Walker’s presentation was authoritative, self-assured, eloquent and accessible. There seemed to be an easy rapport between Walker and the High Court Justices. This is not to suggest any form of favouritism on their part.  I would simply remark that the  tension sometimes evident between the  bench and representatives for the defence, was entirely absent when Walker spoke.  Of course he was questioned and challenged by the Justices, but his calm manner and an underlying gentle humour seemed to put them at ease.

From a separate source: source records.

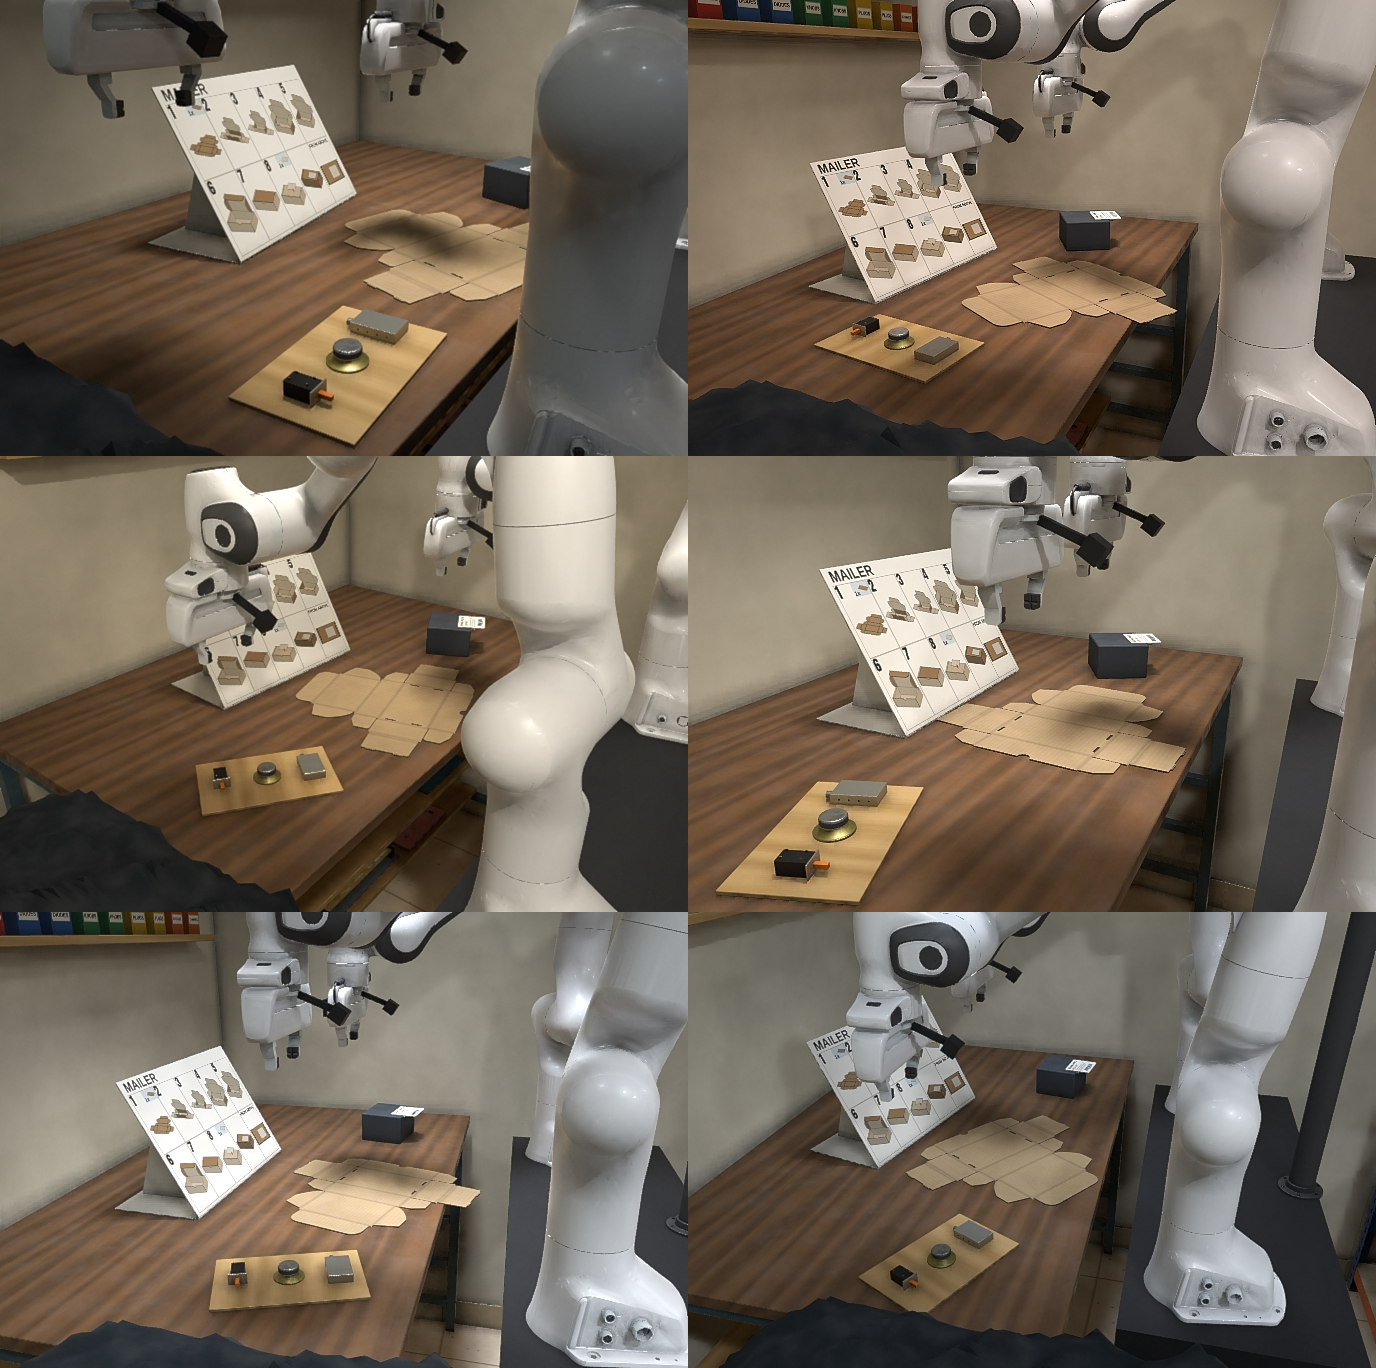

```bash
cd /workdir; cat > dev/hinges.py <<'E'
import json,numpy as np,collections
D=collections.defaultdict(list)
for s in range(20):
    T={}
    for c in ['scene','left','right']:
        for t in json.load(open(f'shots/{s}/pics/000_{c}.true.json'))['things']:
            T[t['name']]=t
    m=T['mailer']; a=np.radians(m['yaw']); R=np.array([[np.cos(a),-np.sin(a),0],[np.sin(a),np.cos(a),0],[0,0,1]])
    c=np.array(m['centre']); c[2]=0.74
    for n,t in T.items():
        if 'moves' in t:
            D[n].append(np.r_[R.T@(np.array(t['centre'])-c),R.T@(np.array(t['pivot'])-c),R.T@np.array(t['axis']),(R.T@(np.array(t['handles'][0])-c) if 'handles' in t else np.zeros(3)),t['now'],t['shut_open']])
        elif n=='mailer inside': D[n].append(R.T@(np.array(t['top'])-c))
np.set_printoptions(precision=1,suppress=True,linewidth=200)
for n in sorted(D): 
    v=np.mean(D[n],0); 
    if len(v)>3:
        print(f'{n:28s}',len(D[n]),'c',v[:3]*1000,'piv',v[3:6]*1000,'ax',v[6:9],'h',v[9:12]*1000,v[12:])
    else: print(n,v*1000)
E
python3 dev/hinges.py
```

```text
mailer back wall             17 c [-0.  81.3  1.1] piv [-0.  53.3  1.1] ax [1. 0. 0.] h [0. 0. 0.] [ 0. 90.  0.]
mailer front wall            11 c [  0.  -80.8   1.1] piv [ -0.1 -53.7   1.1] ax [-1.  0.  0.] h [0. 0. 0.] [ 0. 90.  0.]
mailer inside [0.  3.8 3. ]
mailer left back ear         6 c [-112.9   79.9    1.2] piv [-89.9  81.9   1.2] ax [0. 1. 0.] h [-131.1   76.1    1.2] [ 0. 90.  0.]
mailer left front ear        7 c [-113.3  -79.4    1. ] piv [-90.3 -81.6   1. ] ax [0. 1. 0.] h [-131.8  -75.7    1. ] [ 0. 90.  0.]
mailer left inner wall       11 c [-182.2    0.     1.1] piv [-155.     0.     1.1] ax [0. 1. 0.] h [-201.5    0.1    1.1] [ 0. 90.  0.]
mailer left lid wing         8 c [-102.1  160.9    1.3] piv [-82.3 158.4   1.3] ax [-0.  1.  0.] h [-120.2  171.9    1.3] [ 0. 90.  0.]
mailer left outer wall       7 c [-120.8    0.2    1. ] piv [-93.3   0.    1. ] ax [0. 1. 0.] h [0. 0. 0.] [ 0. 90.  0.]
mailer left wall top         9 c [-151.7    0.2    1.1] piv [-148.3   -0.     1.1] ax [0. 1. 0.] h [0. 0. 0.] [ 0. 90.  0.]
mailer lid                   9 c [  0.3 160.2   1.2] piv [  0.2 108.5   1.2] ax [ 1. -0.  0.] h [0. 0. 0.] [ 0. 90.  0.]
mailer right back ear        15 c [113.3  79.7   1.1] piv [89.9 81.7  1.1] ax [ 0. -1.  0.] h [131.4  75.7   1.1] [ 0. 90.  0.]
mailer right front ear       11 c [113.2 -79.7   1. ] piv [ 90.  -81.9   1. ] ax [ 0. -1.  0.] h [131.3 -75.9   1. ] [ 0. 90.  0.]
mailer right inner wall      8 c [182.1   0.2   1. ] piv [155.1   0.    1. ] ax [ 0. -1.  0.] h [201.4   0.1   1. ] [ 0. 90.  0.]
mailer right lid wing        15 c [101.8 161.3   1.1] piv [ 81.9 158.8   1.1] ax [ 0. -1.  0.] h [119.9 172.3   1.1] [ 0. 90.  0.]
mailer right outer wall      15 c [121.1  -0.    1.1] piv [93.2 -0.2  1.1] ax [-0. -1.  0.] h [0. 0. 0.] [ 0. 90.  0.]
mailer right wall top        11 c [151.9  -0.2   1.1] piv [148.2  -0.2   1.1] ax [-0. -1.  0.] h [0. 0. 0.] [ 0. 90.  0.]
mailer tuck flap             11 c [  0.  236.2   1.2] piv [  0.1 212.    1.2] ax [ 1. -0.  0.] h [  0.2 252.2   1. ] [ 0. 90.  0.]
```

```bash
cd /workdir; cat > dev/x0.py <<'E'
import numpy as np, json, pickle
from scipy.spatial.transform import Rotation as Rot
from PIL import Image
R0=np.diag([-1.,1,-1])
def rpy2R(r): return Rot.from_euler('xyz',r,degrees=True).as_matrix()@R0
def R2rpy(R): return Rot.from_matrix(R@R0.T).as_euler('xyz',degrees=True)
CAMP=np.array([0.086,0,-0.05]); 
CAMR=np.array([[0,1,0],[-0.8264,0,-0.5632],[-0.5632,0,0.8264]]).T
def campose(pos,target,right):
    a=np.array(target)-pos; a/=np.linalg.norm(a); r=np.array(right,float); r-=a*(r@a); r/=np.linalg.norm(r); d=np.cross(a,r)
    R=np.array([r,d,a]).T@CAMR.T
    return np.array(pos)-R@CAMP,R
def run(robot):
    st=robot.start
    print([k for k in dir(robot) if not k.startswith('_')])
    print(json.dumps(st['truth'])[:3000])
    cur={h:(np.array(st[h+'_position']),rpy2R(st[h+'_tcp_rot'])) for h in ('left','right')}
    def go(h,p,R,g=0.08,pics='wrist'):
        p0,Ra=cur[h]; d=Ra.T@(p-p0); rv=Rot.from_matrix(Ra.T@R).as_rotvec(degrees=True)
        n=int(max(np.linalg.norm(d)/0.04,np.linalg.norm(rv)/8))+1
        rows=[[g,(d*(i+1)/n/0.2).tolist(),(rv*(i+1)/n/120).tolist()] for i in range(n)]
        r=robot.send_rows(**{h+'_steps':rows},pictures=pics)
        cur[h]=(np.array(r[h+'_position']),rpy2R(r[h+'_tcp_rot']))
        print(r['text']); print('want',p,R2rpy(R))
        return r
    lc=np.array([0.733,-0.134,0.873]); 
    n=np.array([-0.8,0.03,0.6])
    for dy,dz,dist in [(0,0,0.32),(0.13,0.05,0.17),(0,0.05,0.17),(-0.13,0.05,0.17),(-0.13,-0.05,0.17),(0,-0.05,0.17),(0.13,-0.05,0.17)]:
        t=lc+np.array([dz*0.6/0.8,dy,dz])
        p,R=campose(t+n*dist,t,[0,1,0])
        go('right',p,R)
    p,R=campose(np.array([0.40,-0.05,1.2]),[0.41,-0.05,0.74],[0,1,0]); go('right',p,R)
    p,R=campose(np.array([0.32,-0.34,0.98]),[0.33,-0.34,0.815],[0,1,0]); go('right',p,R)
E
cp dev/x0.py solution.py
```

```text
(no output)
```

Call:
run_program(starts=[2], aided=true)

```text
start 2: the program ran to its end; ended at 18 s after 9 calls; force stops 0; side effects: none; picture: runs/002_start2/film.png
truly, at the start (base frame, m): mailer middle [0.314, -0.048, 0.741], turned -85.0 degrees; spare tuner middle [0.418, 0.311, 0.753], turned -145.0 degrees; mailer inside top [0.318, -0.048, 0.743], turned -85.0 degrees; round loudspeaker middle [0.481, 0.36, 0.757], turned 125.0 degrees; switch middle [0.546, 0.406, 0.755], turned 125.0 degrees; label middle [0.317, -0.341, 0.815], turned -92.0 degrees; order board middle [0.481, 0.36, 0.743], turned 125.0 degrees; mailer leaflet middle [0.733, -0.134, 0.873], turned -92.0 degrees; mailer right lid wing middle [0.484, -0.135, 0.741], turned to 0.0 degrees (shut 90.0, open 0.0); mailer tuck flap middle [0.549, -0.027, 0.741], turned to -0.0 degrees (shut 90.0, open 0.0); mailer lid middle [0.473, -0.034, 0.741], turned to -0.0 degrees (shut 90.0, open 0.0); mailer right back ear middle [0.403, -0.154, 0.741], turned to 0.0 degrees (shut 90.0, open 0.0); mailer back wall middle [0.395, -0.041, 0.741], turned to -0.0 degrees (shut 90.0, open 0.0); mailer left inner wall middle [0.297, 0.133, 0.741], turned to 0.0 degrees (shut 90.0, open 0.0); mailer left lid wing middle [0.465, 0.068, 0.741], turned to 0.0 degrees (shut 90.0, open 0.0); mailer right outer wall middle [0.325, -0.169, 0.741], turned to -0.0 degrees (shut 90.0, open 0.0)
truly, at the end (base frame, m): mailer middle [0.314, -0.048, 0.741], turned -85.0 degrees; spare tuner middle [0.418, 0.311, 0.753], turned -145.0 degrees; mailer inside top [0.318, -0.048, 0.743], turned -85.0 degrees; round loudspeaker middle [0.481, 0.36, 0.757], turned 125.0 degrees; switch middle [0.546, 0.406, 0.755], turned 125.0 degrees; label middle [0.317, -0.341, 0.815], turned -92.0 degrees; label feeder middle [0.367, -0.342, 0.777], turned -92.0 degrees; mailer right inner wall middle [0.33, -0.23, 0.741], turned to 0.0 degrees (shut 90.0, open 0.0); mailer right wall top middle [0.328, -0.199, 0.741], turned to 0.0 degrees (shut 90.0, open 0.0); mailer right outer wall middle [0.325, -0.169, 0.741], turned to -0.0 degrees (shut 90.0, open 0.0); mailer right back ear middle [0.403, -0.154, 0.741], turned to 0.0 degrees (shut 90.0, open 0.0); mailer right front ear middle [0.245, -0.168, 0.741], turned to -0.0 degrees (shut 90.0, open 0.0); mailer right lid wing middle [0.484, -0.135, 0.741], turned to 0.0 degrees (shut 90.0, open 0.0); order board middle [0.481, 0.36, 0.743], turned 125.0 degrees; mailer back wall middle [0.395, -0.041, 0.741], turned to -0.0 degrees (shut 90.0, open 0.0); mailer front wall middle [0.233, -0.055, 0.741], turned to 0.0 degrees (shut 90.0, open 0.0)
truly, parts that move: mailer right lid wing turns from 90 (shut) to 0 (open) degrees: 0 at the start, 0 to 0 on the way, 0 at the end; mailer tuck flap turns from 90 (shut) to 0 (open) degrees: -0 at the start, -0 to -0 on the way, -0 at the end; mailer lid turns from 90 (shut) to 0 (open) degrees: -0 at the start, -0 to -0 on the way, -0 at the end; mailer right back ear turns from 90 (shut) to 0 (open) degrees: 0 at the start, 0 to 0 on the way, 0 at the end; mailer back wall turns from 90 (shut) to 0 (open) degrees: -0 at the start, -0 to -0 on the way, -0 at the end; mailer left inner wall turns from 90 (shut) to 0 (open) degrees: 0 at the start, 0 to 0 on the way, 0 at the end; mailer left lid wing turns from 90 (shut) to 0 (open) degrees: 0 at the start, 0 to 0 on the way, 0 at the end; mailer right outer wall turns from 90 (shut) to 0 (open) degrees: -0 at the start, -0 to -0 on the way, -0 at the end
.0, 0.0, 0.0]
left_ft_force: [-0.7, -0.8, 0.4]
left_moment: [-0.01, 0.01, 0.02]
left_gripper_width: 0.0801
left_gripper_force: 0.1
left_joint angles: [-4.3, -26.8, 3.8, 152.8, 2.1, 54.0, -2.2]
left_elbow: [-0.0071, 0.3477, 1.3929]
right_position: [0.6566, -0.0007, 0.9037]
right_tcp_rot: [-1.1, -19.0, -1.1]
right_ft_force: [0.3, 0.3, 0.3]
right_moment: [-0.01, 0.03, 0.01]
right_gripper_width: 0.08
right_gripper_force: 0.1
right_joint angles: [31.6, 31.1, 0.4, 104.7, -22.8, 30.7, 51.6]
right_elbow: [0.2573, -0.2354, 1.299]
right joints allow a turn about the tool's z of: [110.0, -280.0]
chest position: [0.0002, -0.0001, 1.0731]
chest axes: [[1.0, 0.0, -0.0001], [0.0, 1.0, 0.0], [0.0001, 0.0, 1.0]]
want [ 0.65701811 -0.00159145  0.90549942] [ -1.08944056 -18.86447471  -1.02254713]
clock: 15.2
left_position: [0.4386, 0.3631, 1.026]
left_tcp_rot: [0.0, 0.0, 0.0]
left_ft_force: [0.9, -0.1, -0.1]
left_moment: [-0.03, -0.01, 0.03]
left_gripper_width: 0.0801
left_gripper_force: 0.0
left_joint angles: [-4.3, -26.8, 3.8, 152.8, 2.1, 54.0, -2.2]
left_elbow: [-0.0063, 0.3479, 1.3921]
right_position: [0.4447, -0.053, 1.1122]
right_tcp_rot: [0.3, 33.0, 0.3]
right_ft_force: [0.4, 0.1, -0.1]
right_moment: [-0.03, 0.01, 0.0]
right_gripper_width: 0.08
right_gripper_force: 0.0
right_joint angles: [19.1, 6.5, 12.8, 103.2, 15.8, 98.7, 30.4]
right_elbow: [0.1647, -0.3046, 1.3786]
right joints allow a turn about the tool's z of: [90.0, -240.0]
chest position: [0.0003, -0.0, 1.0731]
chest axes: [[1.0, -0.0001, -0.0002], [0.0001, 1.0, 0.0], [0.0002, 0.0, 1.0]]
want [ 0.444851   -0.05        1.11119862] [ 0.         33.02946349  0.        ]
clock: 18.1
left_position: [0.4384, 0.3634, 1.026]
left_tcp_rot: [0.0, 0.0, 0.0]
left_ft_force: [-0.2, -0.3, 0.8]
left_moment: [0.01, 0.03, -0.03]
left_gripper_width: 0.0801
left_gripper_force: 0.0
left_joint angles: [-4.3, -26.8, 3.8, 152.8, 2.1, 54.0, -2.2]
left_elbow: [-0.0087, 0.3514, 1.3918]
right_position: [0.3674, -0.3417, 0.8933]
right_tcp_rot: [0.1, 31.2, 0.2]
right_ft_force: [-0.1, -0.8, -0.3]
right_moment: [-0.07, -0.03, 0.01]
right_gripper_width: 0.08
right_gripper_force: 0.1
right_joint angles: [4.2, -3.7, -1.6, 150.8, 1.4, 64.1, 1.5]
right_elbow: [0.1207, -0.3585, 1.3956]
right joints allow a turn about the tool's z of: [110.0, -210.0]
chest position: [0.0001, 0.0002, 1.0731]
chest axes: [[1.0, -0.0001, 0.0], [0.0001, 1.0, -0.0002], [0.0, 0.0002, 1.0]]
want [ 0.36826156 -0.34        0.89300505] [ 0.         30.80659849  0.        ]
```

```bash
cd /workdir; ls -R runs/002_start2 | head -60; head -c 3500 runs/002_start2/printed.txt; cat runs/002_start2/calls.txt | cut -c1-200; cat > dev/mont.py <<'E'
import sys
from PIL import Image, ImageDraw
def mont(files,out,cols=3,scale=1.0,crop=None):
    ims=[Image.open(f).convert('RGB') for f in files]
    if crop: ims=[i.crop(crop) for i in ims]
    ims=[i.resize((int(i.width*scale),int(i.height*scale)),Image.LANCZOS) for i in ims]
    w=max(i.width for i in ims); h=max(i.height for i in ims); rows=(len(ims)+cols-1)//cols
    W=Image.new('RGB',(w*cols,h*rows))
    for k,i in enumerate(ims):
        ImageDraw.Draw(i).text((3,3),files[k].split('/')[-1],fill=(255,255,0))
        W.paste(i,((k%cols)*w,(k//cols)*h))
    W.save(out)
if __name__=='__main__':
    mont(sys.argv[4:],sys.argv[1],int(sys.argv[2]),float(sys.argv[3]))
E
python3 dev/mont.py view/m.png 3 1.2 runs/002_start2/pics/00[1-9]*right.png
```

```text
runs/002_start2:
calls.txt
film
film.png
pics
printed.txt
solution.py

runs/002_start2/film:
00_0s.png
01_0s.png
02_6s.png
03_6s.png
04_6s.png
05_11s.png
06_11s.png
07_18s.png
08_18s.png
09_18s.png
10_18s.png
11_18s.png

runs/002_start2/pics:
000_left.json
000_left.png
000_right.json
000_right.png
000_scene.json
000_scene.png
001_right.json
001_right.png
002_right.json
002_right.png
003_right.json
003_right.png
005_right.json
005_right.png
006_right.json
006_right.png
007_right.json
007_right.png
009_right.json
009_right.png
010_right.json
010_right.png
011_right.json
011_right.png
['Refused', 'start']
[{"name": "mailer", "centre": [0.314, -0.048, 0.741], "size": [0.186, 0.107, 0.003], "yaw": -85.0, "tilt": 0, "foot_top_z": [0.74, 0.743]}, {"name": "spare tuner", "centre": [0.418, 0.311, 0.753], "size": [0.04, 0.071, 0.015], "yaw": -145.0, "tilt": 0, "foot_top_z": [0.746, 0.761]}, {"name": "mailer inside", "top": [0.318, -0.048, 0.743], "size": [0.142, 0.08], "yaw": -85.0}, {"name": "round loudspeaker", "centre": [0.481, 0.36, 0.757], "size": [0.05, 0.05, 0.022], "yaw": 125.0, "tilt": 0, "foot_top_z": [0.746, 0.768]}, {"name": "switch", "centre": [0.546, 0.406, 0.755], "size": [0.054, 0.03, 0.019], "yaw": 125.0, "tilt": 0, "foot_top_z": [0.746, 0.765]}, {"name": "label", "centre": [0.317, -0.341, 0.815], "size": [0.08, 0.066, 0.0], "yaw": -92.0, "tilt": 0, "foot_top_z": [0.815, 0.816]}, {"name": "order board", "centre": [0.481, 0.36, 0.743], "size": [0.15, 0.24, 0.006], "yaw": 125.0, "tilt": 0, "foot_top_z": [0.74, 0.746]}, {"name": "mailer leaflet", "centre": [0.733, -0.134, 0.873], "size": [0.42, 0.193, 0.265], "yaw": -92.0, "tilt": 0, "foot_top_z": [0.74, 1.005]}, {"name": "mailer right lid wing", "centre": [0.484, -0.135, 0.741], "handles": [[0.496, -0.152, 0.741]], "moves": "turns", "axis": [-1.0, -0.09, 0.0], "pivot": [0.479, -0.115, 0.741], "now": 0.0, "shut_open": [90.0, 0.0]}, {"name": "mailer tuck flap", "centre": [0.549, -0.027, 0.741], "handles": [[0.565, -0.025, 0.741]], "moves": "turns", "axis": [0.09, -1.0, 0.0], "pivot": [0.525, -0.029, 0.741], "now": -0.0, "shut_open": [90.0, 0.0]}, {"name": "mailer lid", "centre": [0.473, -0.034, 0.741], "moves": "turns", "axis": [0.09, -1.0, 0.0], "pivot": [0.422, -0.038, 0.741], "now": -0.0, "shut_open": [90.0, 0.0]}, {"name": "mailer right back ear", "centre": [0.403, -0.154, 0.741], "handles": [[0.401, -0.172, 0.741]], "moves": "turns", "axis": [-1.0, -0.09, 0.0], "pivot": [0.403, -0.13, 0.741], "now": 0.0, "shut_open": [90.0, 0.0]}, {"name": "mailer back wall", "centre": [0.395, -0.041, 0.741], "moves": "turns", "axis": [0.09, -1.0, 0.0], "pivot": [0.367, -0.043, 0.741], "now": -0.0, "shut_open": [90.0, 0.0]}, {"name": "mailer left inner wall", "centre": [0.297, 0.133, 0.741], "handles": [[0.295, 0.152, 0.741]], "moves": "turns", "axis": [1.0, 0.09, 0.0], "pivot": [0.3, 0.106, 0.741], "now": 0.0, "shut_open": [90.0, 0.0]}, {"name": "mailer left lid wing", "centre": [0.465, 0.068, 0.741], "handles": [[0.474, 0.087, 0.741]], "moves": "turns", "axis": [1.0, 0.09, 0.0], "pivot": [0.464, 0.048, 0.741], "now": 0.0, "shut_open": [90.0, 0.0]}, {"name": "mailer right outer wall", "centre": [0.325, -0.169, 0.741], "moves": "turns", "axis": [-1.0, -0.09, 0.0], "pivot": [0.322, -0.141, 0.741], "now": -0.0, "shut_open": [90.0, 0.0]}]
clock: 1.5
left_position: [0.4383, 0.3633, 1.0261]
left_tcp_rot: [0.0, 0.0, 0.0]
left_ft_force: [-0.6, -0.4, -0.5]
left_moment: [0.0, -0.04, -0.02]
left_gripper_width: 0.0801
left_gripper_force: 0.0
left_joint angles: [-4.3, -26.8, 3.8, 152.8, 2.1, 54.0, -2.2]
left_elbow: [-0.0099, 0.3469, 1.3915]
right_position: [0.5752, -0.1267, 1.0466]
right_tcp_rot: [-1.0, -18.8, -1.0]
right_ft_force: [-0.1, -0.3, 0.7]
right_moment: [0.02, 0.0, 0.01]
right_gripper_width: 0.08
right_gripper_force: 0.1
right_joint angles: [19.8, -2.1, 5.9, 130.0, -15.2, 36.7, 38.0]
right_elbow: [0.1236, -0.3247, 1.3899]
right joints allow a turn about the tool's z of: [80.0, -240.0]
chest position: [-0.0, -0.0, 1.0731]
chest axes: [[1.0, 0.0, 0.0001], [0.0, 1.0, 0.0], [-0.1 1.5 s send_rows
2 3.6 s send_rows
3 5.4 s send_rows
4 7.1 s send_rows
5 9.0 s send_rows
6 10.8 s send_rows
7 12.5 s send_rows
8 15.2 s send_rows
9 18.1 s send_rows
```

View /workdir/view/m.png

Having witnessed Walker in action on the first day of the hearing, we awaited his reply to the defendants’ arguments with great anticipation. In the course of the three day hearing, it had become evident that the matter before the court had wide and (if the defence was to be believed) potentially devastating consequences for the exercise of power by the incumbent government.

Everyone, including the legal representatives and Justices, seemed astonished at how the case turned, on the second day, to become a matter of such far-reaching historical importance that the chaplaincy issue almost seemed to fade into the background.   No longer did it seem to be the raison d’etre of the case.  Now, it seemed (to me at least), to be simply a tool which might be used to bring a power hungry government to heel.

Walker began his address by speaking briefly to the subject of ‘benefits to students’.  The contention by the defence is that the NSCP fits the description of conferring a ‘benefit’ to students and, therefore, the expenditure is authorised by the Constitution and does not require legislation through an act of parliament.  Walker disposed of Scripture Union’s argument that the word ‘benefits’ should be defined broadly by pointing out their legal reasoning had ‘many steps missing’.  The sense was of a Professor of Law marking a red line through an undergraduate’s assignment.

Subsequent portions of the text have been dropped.